オークもオーガも最低でも順位はBはあり下手をするとA+の個体に当たる事もあり、そんなのが共に6、7匹の集団で現れるのだ。流石にそれだけの集団を続けて相手にするには、普通骨が折れるのだが──── 。
「ブフゥゥゥゥゥ!」
現在そのオークの集団と絶賛戦闘中なのである!
大振りに振り回される錆び付いた広刃剣を掻い潜り俺はオーク・戦士の懐に飛び込むと、その胴体を粗末な革鎧ごと長剣で深く切り裂いた! 斬撃は間違い無く心臓を捕え、オークの身体はビクリと痙攣するとそのままドサリと崩れた!
油断無く脇を見やると、もう1匹のオーク・ウォリアーがルアンジェの鎌剣で両太腿を深く切り裂かれ、膝を付く所だった。その後ろに音も無く回り込むと、自分の腰ほどもあるオークの首筋に2振りの鎌剣を充てがい、力任せに刃を閉じ合わせて首を跳ねるルアンジェ。
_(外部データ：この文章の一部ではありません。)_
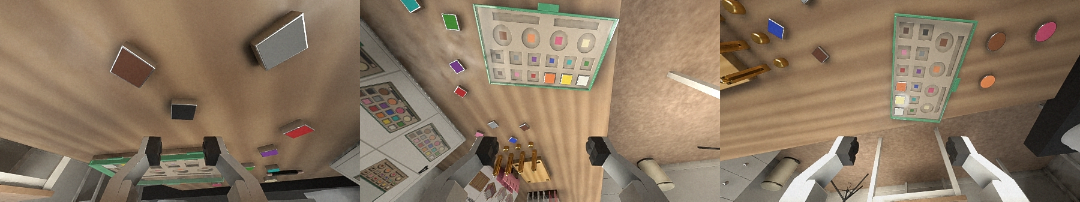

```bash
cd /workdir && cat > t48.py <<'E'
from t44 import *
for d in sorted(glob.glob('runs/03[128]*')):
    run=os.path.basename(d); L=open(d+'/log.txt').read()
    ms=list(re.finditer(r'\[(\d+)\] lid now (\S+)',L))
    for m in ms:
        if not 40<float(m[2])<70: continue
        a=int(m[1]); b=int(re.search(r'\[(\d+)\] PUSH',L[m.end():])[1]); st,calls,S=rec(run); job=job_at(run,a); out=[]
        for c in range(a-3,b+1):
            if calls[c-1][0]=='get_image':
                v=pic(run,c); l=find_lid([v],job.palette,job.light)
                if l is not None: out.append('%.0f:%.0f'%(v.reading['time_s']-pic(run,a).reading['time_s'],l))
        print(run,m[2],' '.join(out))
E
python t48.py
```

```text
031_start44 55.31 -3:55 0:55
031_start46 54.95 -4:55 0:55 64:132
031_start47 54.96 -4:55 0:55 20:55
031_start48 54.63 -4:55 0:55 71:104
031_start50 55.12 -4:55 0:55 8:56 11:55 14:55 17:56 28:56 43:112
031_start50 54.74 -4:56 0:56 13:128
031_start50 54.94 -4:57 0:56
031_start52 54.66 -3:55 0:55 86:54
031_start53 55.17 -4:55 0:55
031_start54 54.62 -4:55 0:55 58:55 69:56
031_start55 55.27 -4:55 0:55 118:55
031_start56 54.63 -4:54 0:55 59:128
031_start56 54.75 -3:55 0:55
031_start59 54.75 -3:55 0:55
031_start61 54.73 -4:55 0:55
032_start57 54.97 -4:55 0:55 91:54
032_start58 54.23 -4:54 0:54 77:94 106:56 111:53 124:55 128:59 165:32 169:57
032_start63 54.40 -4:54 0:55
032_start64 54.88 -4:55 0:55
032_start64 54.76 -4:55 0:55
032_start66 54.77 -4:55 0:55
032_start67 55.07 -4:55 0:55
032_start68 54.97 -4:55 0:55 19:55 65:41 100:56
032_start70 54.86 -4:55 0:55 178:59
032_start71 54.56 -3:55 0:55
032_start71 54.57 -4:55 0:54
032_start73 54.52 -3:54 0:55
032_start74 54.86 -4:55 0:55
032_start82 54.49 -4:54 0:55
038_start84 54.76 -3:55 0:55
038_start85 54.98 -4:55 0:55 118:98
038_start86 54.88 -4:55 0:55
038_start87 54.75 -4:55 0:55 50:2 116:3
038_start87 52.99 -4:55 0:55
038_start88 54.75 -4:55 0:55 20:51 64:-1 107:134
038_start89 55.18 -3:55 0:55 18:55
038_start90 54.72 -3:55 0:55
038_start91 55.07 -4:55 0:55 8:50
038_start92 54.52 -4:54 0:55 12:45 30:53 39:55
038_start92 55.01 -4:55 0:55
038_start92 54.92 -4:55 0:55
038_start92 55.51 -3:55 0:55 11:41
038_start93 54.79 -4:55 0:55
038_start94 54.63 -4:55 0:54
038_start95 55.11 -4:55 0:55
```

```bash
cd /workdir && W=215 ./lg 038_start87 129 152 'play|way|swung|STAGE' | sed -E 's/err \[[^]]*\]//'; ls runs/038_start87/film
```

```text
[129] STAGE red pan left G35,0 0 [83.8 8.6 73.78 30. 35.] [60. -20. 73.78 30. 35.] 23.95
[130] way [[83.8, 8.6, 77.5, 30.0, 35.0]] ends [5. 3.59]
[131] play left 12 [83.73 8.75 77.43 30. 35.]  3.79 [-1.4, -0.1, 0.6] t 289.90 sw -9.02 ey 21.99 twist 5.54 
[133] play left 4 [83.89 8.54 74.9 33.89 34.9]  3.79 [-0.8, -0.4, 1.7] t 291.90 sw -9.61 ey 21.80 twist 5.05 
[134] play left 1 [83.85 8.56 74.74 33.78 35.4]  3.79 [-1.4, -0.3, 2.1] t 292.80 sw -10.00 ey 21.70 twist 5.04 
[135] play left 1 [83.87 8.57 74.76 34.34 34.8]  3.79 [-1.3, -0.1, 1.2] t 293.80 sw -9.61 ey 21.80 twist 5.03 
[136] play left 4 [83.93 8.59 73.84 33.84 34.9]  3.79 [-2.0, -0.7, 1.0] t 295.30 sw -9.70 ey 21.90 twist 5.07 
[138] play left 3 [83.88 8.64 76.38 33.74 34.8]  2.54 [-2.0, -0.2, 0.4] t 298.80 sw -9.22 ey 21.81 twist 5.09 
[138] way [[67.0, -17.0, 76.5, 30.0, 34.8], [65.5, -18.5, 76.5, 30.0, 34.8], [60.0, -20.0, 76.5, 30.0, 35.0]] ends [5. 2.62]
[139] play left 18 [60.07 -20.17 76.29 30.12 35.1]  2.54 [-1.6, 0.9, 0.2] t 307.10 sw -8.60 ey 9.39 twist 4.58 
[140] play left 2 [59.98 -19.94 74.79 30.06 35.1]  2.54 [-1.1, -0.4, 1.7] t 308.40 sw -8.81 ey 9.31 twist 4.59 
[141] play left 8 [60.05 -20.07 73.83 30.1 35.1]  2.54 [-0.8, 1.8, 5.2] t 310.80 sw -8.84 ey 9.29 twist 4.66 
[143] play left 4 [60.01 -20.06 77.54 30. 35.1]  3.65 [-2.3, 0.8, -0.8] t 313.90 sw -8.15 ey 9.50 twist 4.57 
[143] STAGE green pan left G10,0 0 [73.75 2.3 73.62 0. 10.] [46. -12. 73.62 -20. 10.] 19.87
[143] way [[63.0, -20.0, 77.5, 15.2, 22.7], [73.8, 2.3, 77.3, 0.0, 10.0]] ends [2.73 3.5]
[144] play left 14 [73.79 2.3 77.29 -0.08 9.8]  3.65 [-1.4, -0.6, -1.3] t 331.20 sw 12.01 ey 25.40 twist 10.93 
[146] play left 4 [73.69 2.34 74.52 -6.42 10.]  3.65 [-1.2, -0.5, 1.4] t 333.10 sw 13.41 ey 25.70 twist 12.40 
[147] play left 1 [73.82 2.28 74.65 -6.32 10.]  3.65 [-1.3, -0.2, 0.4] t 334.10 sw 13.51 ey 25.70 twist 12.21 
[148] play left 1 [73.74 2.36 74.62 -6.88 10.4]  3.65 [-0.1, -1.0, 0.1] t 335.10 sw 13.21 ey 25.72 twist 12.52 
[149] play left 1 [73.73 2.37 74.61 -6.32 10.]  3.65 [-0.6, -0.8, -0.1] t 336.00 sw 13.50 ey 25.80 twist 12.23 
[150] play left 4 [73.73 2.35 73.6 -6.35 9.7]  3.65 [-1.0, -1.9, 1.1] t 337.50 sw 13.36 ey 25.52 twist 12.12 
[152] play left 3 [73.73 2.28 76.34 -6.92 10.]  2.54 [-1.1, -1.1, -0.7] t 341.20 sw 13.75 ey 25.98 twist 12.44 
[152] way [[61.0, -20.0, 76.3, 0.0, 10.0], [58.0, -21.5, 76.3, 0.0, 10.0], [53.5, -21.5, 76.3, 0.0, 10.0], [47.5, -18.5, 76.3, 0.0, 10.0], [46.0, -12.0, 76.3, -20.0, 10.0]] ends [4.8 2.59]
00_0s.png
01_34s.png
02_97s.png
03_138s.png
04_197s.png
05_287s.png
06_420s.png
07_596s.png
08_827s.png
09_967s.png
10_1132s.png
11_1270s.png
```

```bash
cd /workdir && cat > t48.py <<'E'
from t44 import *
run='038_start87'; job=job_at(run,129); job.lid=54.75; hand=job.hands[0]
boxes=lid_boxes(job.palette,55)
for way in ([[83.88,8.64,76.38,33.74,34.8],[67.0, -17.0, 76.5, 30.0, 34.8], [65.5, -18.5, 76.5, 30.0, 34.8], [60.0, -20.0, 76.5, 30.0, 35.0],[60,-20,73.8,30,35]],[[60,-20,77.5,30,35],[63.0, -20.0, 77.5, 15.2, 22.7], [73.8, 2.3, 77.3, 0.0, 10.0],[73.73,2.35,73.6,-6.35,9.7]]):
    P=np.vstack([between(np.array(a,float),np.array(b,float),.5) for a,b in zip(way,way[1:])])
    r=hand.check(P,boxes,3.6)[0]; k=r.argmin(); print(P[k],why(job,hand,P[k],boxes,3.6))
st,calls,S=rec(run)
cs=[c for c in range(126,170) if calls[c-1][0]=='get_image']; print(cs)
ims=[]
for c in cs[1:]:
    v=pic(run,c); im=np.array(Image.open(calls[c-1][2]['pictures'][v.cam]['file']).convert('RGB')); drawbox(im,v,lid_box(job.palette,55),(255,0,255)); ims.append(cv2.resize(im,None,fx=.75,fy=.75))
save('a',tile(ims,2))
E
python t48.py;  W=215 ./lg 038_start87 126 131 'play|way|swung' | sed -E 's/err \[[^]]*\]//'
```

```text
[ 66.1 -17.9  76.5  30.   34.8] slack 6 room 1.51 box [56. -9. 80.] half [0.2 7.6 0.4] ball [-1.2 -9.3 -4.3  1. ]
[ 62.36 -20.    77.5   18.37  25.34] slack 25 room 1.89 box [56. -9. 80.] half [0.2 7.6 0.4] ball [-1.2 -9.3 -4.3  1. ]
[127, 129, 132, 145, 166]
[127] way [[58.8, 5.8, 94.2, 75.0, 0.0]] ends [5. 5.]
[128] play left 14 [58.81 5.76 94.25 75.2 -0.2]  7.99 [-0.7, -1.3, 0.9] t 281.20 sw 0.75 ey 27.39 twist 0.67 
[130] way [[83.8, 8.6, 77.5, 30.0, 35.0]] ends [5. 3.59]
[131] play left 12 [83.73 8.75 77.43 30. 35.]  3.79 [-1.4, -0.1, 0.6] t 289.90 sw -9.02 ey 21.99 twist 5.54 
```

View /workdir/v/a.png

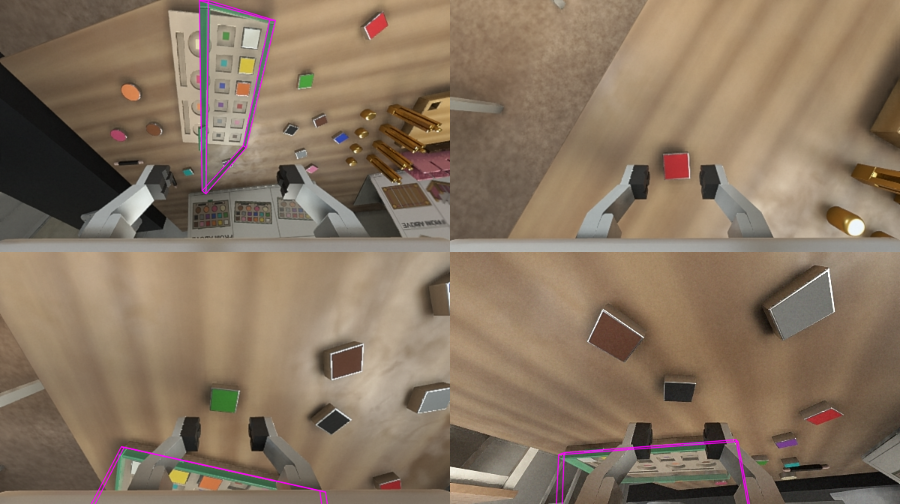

なんつー膂力だ!
また血塗れになったルアンジェを見て、今度は替えの服とかは多めに買い込んでおいた方が良さそうだな……等と頭の片隅にチラリと考えたのは秘密である。
その後ろではアンの『風精加護』付きの矢を立て続けに、額と両腕両脚と胸に叩き込まれたオーク・ウォリアーが声を上げる間も無く倒れ伏し、アンを護る様にしていたデュークはデュークで、襲って来たオーク・ウォリアーを巨大な金属槍で串刺しにしていた! やはりと言うか何と言うか…… 一応心配はしているのだが、これを見ると杞憂に過ぎないのだと実感する。
「ヴァオォォォン!」
前の方から聞こえる咆哮に顔を向けると、ファウストの爪による斬撃を両手斧で受け止めたオーク・騎士の姿が目に飛び込んで来た! ファウストの爪を止めるとは大した奴である。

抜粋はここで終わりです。